Chodzi o podwyżkę podatku akcyzowego, która ma być wyższa, niż wynika to z mapy akcyzowej uchwalonej jeszcze w 2021 r. Mapa zakłada bowiem 10-proc. wzrost akcyzy na papierosy w latach 2023–2027. Natomiast zgodnie z aktualnymi planami MF od 2025 r. akcyza ma wzrosnąć na: papierosy o 25 proc., tytoń do palenia – o 38 proc., wyroby nowatorskie – o 50 proc., płyn do e-papierosów – o 75 proc. Pisaliśmy o tym w artykule „Akcyza na używki ma wzrosnąć bardziej, niż planowano” (DGP nr 134/2024).

Wczoraj przedsiębiorcy i przedstawiciele branży tytoniowej spotkali się ponownie w Ministerstwie Finansów, by o tym dyskutować.

Apele branży

Na konferencji prasowej zwołanej jeszcze przed tym spotkaniem przez Krajowe Stowarzyszenie Przemysłu Tytoniowego przedsiębiorcy z branży tytoniowej apelowali o wstrzymanie prac nad zmianami w mapie akcyzowej.

Argumentowali, że mapę udało się wypracować w 2021 r. po trudnych negocjacjach i „złamanie porozumienia w trakcie jego funkcjonowania jest ewidentnym i jaskrawym naruszeniem zasady zaufania do państwa i stanowionego przez niego prawa”.

– To jasny sygnał dla przedsiębiorców i wyborców, że nie można się czuć bezpiecznym i liczyć na funkcjonowanie w przewidywalnym środowisku gospodarczym – stwierdził Maciej Ptaszyński z Polskiej Izby Handlowej.
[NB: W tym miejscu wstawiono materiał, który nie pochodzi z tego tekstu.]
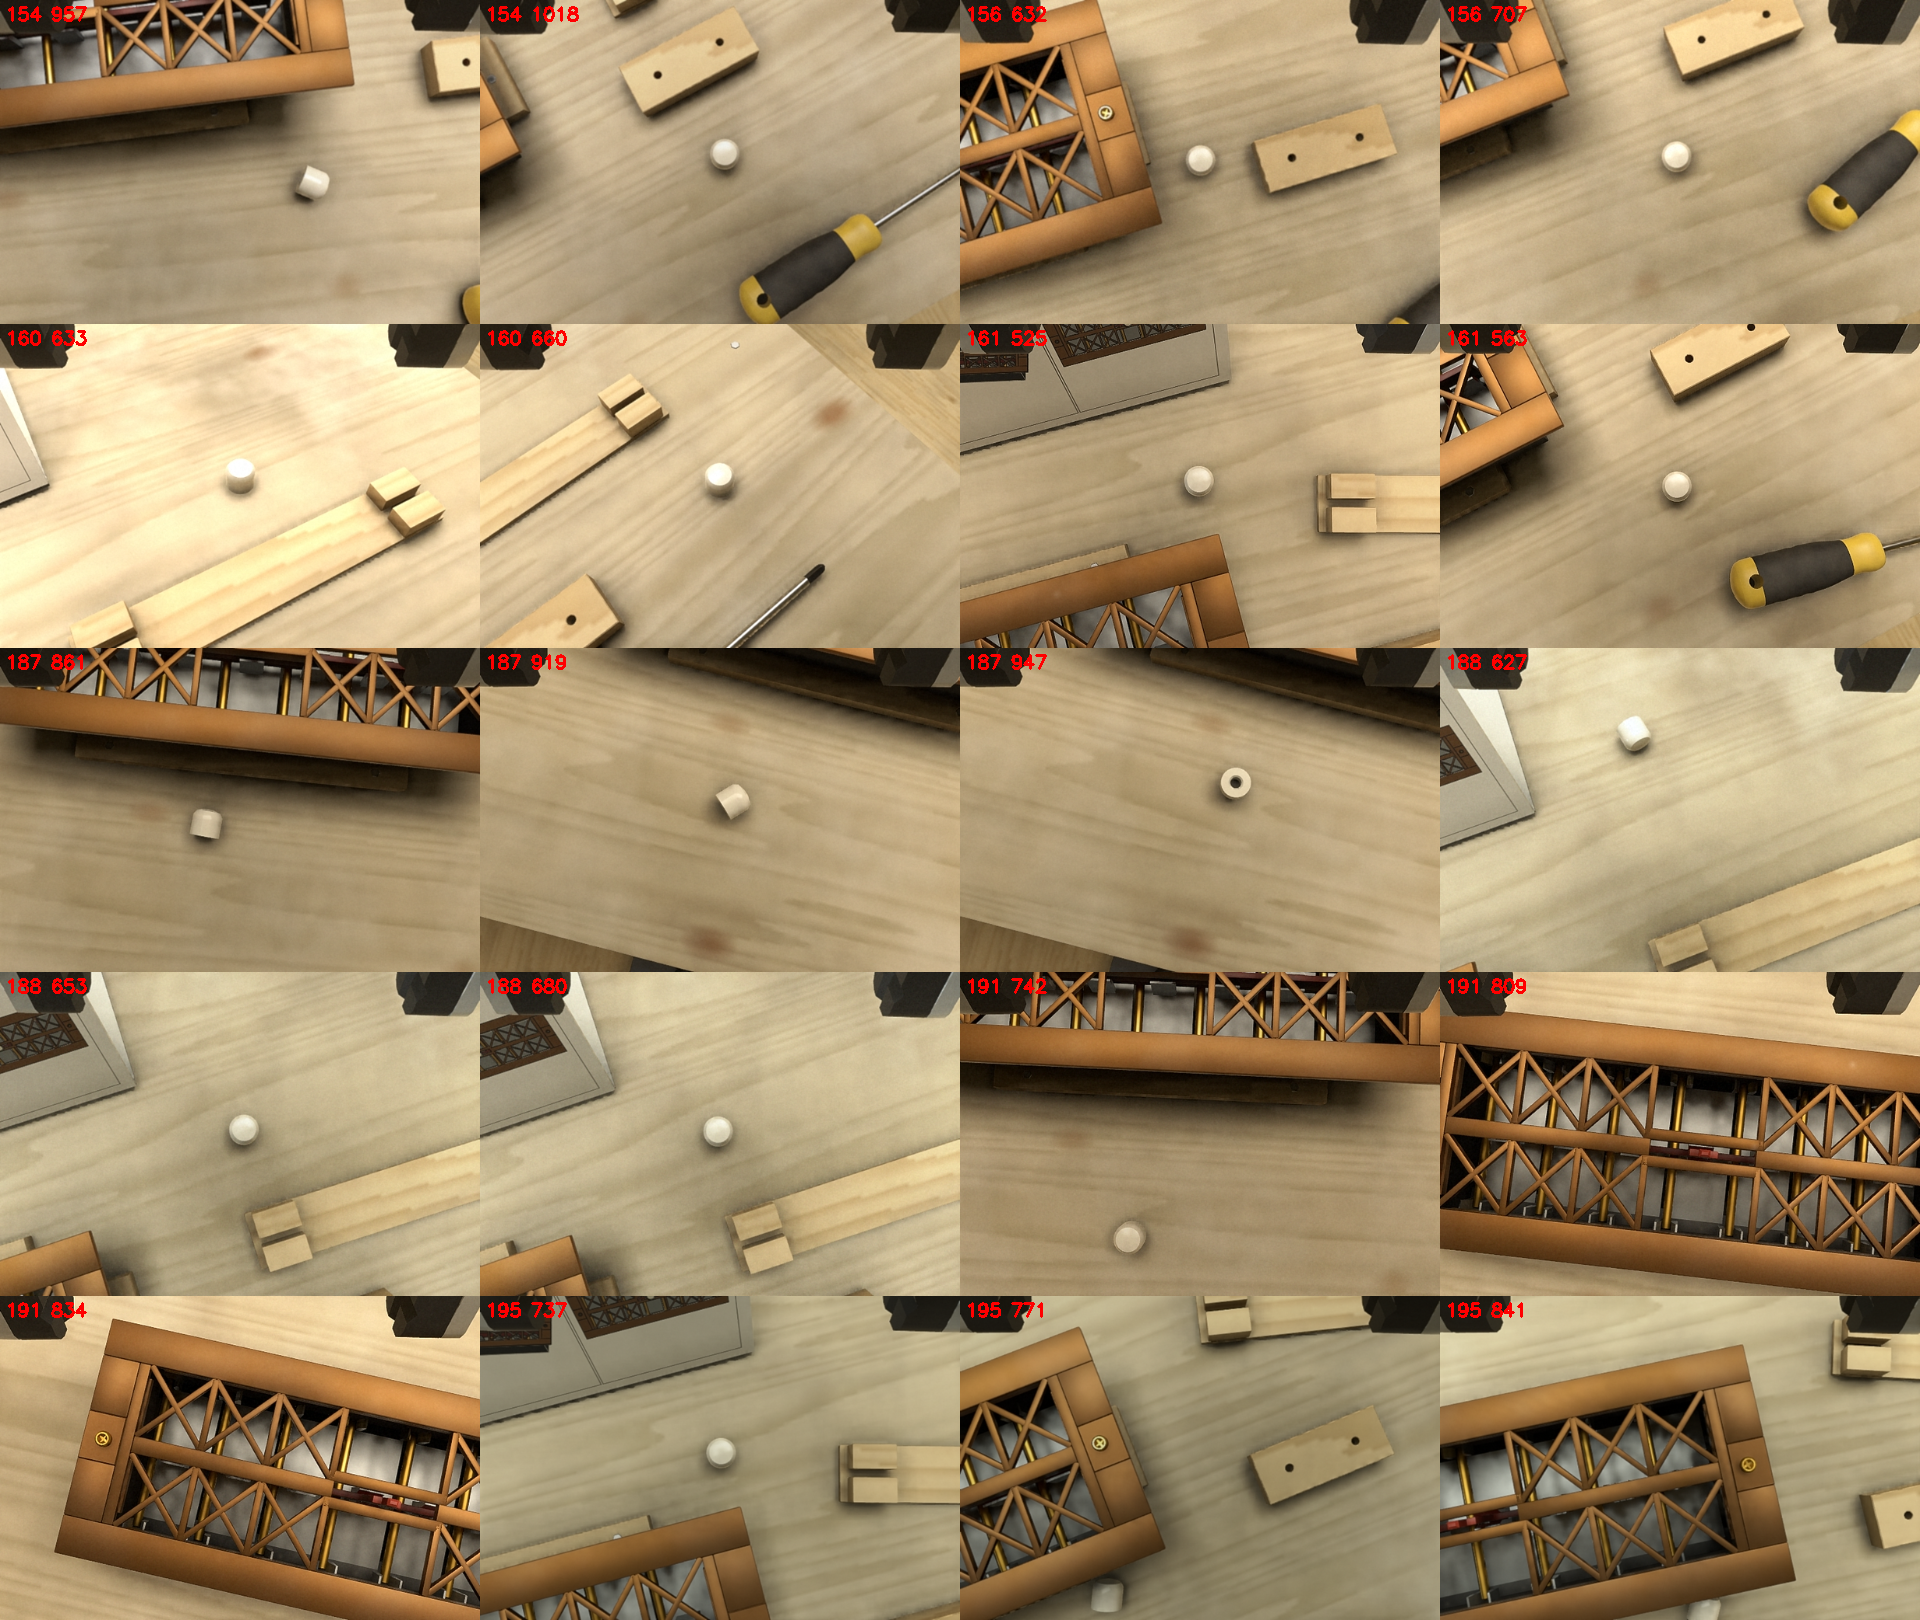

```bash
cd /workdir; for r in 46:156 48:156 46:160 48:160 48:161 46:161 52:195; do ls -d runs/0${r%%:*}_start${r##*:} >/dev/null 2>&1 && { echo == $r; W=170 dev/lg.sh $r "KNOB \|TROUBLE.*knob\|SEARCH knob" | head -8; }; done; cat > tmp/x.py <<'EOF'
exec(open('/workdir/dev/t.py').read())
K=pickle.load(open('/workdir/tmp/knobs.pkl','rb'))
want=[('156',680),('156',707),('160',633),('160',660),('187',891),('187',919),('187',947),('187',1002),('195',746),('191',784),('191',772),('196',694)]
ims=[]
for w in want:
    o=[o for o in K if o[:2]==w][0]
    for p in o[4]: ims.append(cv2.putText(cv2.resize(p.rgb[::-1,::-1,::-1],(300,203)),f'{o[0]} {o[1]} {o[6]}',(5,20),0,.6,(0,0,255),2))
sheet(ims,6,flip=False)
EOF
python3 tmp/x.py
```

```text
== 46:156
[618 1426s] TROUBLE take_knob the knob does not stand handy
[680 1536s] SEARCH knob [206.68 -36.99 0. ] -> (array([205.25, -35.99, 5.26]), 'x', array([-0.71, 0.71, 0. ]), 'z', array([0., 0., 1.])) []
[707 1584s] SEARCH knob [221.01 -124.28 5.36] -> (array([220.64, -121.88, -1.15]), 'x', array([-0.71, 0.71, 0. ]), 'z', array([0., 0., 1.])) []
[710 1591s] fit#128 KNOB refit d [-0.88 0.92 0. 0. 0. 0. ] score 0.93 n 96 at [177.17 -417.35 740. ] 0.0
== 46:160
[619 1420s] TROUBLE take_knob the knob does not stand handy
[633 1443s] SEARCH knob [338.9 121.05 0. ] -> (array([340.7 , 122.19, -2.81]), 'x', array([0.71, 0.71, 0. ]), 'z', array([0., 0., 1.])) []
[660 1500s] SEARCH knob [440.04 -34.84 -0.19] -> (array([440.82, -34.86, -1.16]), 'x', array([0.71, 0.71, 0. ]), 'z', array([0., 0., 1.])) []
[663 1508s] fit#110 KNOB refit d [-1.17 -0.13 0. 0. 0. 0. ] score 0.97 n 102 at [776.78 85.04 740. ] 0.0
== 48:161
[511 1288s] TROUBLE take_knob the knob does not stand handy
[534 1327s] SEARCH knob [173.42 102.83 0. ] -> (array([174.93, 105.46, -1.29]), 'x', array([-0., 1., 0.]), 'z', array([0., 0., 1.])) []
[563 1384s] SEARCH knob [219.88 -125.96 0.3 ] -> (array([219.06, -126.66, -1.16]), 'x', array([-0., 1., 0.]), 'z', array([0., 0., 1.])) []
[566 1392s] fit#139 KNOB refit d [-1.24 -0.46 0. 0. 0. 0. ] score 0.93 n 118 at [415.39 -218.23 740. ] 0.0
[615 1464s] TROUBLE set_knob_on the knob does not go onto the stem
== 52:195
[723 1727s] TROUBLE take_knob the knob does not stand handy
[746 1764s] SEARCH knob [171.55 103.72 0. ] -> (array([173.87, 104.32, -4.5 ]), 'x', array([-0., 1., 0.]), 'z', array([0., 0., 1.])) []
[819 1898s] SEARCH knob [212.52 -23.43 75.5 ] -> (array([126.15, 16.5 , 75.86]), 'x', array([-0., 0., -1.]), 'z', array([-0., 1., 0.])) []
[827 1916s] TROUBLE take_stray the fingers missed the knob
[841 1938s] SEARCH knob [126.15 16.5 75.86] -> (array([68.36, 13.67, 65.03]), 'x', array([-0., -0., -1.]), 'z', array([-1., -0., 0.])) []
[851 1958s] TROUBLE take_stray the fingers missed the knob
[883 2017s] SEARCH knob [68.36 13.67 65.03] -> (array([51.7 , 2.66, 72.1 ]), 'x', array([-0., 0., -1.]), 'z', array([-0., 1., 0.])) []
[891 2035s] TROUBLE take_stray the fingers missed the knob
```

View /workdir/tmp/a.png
Podkreślił, że wyroby tytoniowe stanowią około jednej piątej obrotów mikro, małych i średnich przedsiębiorstw w handlu. Ocenił też, że nie dość, że państwo nie osiągnie celu prozdrowotnego – bo ludzie nie przestaną palić ze względu na wyższe ceny – to jeszcze uderzy to w sklepy. Jego zdaniem konsumenci przerzucą się na papierosy z szarej strefy.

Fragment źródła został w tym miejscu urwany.